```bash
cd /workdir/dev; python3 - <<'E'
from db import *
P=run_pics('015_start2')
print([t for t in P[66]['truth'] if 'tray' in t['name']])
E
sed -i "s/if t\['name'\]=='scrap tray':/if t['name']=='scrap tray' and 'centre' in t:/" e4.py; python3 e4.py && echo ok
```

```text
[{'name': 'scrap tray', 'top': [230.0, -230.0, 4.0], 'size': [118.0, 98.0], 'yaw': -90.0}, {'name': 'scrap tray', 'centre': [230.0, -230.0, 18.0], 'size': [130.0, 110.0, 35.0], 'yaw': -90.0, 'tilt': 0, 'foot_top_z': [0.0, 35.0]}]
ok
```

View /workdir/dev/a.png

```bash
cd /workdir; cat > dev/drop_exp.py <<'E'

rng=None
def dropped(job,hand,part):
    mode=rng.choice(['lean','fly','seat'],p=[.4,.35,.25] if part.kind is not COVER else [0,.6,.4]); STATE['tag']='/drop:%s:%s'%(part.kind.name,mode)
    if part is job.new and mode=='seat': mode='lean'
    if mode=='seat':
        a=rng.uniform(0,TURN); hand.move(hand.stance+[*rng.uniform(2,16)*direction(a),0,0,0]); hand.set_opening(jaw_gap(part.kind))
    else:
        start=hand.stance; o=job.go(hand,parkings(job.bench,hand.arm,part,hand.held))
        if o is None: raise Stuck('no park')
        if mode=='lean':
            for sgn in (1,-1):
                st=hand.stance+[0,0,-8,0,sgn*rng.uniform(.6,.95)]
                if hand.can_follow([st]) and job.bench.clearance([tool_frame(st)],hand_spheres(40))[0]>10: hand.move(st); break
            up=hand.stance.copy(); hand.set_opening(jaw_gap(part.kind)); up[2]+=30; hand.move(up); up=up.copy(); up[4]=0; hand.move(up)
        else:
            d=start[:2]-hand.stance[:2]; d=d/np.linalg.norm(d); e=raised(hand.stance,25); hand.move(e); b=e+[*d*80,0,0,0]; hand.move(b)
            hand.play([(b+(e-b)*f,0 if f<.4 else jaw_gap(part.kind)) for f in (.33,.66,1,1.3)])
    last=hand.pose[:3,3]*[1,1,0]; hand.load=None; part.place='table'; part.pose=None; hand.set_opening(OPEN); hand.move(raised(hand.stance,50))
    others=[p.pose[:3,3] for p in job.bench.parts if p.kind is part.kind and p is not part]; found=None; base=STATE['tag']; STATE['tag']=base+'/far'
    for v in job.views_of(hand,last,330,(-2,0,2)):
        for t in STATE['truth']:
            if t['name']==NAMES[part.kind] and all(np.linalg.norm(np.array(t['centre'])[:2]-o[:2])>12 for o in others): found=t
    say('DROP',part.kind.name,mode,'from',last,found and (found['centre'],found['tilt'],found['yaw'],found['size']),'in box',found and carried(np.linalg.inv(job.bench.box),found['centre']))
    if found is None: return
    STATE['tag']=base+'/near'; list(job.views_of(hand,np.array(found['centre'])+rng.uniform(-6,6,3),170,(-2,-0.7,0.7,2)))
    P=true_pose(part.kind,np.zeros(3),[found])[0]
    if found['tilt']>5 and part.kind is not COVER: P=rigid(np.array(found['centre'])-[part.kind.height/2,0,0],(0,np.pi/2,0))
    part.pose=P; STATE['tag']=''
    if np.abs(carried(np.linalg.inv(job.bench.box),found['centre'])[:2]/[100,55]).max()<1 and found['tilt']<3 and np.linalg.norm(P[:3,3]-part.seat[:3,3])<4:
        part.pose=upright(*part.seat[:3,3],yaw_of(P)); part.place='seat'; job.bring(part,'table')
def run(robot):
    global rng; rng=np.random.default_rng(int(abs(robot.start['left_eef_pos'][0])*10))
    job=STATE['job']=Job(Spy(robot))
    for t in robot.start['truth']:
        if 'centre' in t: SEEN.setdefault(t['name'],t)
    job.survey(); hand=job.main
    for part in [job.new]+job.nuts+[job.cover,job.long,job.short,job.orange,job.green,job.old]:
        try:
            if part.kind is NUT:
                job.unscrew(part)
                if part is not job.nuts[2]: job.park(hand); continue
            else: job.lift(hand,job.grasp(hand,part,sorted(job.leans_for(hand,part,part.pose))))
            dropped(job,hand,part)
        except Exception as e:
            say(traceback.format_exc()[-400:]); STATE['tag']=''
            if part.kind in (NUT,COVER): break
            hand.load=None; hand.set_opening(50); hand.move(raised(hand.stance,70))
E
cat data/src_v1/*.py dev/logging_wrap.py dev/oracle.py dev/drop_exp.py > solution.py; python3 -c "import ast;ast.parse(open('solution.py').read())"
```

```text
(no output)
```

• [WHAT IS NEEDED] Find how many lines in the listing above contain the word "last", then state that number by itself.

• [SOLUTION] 3